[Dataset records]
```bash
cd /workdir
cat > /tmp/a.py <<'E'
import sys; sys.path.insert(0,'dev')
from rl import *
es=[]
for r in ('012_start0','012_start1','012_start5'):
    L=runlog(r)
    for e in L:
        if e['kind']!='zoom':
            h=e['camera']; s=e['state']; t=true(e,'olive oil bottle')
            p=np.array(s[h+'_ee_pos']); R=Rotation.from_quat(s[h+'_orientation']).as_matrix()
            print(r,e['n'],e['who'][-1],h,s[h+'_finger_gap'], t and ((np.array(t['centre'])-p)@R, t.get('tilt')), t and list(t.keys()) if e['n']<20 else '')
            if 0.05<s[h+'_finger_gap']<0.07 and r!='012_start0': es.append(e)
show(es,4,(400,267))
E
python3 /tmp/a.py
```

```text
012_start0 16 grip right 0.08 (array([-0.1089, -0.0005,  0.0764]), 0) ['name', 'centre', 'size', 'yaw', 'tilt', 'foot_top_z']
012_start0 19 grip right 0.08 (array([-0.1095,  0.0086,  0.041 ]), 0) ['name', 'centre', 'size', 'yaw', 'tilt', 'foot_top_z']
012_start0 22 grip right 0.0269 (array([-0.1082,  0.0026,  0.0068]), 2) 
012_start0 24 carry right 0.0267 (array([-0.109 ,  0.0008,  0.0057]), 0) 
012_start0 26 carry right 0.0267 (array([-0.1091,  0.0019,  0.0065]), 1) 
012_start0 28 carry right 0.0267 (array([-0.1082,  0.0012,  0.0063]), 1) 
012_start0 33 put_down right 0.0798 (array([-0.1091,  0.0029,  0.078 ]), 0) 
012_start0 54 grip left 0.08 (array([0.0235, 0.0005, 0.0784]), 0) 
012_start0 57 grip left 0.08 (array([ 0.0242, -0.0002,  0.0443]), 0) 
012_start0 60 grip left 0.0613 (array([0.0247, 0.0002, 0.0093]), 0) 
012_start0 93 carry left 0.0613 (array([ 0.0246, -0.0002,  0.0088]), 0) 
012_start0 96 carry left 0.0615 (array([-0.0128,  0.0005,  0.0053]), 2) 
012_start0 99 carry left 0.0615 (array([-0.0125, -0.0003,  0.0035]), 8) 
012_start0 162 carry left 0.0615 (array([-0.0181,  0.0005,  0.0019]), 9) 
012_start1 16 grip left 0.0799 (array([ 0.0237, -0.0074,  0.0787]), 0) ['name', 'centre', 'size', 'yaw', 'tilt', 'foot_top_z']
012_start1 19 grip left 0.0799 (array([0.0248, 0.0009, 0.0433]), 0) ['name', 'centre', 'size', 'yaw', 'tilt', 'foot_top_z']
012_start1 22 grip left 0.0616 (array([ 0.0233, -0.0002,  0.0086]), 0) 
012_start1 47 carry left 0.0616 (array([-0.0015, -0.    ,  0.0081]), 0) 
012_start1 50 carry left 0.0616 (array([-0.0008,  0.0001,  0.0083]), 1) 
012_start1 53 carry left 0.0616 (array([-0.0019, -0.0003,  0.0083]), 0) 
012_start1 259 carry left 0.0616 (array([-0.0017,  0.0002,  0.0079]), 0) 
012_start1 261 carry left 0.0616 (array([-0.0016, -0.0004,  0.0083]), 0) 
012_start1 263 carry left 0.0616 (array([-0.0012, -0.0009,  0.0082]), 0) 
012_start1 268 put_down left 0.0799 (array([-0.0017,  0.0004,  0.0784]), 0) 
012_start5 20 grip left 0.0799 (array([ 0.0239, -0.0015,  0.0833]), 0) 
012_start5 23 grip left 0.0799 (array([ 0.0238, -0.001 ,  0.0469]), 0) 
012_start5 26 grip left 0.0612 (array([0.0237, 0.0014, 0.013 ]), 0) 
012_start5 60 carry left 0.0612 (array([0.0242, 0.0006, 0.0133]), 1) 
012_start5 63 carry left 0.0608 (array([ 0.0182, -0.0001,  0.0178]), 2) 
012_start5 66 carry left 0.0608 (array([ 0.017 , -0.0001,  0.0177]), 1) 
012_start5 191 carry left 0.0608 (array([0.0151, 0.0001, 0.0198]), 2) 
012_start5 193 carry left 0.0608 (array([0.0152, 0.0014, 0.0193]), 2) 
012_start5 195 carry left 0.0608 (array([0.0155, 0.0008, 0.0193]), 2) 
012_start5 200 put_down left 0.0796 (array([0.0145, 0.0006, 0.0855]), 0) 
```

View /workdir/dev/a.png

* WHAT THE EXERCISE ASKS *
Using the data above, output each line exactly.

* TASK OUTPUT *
```bash
cd /workdir
cat > /tmp/a.py <<'E'
import sys; sys.path.insert(0,'dev')
from rl import *
es=[]
for r in ('012_start0','012_start1','012_start5'):
    L=runlog(r)
    for e in L:
        if e['kind']!='zoom':
            h=e['camera']; s=e['state']; t=true(e,'olive oil bottle')
            p=np.array(s[h+'_ee_pos']); R=Rotation.from_quat(s[h+'_orientation']).as_matrix()
            print(r,e['n'],e['who'][-1],h,s[h+'_finger_gap'], t and ((np.array(t['centre'])-p)@R, t.get('tilt')), t and list(t.keys()) if e['n']<20 else '')
            if 0.05<s[h+'_finger_gap']<0.07 and r!='012_start0': es.append(e)
show(es,4,(400,267))
E
python3 /tmp/a.py
```

```text
012_start0 16 grip right 0.08 (array([-0.1089, -0.0005,  0.0764]), 0) ['name', 'centre', 'size', 'yaw', 'tilt', 'foot_top_z']
012_start0 19 grip right 0.08 (array([-0.1095,  0.0086,  0.041 ]), 0) ['name', 'centre', 'size', 'yaw', 'tilt', 'foot_top_z']
012_start0 22 grip right 0.0269 (array([-0.1082,  0.0026,  0.0068]), 2) 
012_start0 24 carry right 0.0267 (array([-0.109 ,  0.0008,  0.0057]), 0) 
012_start0 26 carry right 0.0267 (array([-0.1091,  0.0019,  0.0065]), 1) 
012_start0 28 carry right 0.0267 (array([-0.1082,  0.0012,  0.0063]), 1) 
012_start0 33 put_down right 0.0798 (array([-0.1091,  0.0029,  0.078 ]), 0) 
012_start0 54 grip left 0.08 (array([0.0235, 0.0005, 0.0784]), 0) 
012_start0 57 grip left 0.08 (array([ 0.0242, -0.0002,  0.0443]), 0) 
012_start0 60 grip left 0.0613 (array([0.0247, 0.0002, 0.0093]), 0) 
012_start0 93 carry left 0.0613 (array([ 0.0246, -0.0002,  0.0088]), 0) 
012_start0 96 carry left 0.0615 (array([-0.0128,  0.0005,  0.0053]), 2) 
012_start0 99 carry left 0.0615 (array([-0.0125, -0.0003,  0.0035]), 8) 
012_start0 162 carry left 0.0615 (array([-0.0181,  0.0005,  0.0019]), 9) 
012_start1 16 grip left 0.0799 (array([ 0.0237, -0.0074,  0.0787]), 0) ['name', 'centre', 'size', 'yaw', 'tilt', 'foot_top_z']
012_start1 19 grip left 0.0799 (array([0.0248, 0.0009, 0.0433]), 0) ['name', 'centre', 'size', 'yaw', 'tilt', 'foot_top_z']
012_start1 22 grip left 0.0616 (array([ 0.0233, -0.0002,  0.0086]), 0) 
012_start1 47 carry left 0.0616 (array([-0.0015, -0.    ,  0.0081]), 0) 
012_start1 50 carry left 0.0616 (array([-0.0008,  0.0001,  0.0083]), 1) 
012_start1 53 carry left 0.0616 (array([-0.0019, -0.0003,  0.0083]), 0) 
012_start1 259 carry left 0.0616 (array([-0.0017,  0.0002,  0.0079]), 0) 
012_start1 261 carry left 0.0616 (array([-0.0016, -0.0004,  0.0083]), 0) 
012_start1 263 carry left 0.0616 (array([-0.0012, -0.0009,  0.0082]), 0) 
012_start1 268 put_down left 0.0799 (array([-0.0017,  0.0004,  0.0784]), 0) 
012_start5 20 grip left 0.0799 (array([ 0.0239, -0.0015,  0.0833]), 0) 
012_start5 23 grip left 0.0799 (array([ 0.0238, -0.001 ,  0.0469]), 0) 
012_start5 26 grip left 0.0612 (array([0.0237, 0.0014, 0.013 ]), 0) 
012_start5 60 carry left 0.0612 (array([0.0242, 0.0006, 0.0133]), 1) 
012_start5 63 carry left 0.0608 (array([ 0.0182, -0.0001,  0.0178]), 2) 
012_start5 66 carry left 0.0608 (array([ 0.017 , -0.0001,  0.0177]), 1) 
012_start5 191 carry left 0.0608 (array([0.0151, 0.0001, 0.0198]), 2) 
012_start5 193 carry left 0.0608 (array([0.0152, 0.0014, 0.0193]), 2) 
012_start5 195 carry left 0.0608 (array([0.0155, 0.0008, 0.0193]), 2) 
012_start5 200 put_down left 0.0796 (array([0.0145, 0.0006, 0.0855]), 0) 
```

View /workdir/dev/a.png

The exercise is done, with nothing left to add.